Innisfail residents on the route chosen for a proposed power line have not given up the fight.

A formal request for a review of the Alberta Utilities Commission’s (AUC) routing decision has been sent. Those with a stake in the project have until Oct. 30 to make submissions to the AUC.

After that deadline, the AUC will decide whether there are grounds for a review of the board’s July routing decision.

Residents in Red Deer’s Pines subdivision are also asking for a review of the decision to keep an upgraded power line along an existing right-of-way behind their homes.

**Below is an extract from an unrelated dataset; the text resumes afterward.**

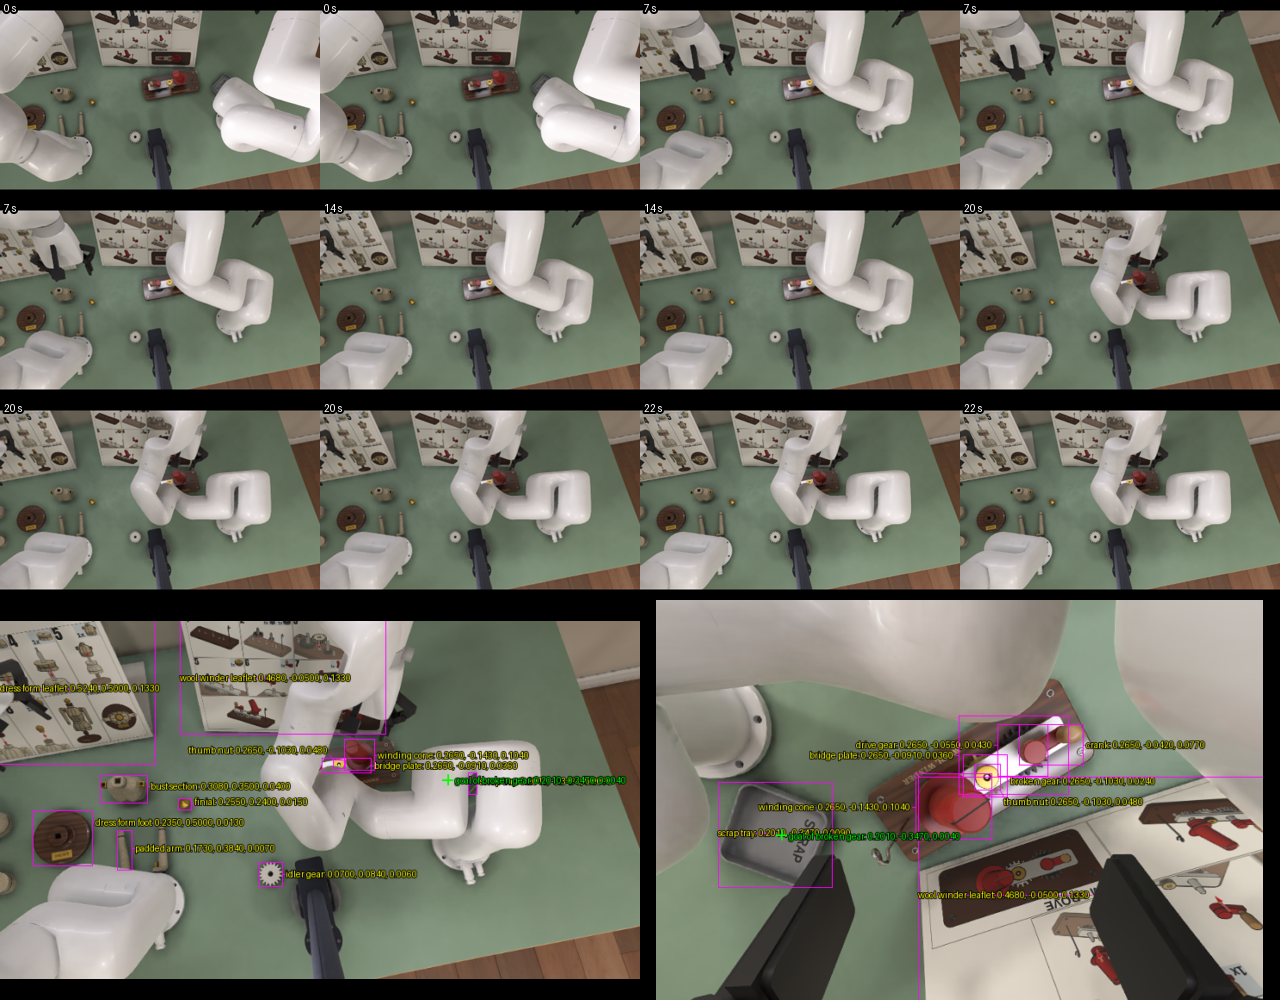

The City of Red Deer made its own request for a review of the Pines route on Monday.

AUC spokesman Jim Law said a decision on whether either review will happen follows fairly quickly after the submission deadlines have passed.

“It’s usually fairly expeditious but there is not an established timeline for it,” said Law on Tuesday.

Those making Pines submissions have also been advised to have their information in by Oct. 30, although a specific deadline has not yet been set.

In Innisfail, residents were split over the best location for the power line. The town and a group of residents known as the Wachter Group supported an alternate route north of town.

Other residents wanted AltaLink’s preferred route in the south end of town.

The AUC picked the alternate route, citing the town’s preference and the impact of the power line on the Woodlands subdivision, which is expected to see 300 to 400 new homes in coming years, as the “driving factors” for the decision.

Residents opposed to the alternate route cited the 138-kilovolt power lines’ impact on property values, visual and noise impacts, concerns about electromagnetic frequency (EMF), and inconvenience to farmers in the area.

Richard Wagers is among those opposed to the chosen route, which will cut across a number of farm quarter sections, including the property his family has farmed since 1949.

Their land has already been “assaulted” by a pair of gas lines and the building of a Hwy 2 in the 1950s.

“We love this land and we don’t really want it to be affected,” he said.

Audrey and Jack Daines want the route changed because it will place power lines across a small lake that has been a temporary home for migratory birds for the 57 years they have lived there.

“It really interferes with the migration,” said Audrey. The Daines have commissioned an environmentalist to do a report on the lake and its feathered residents, which the couple hope they can submit to the AUC as part of a review.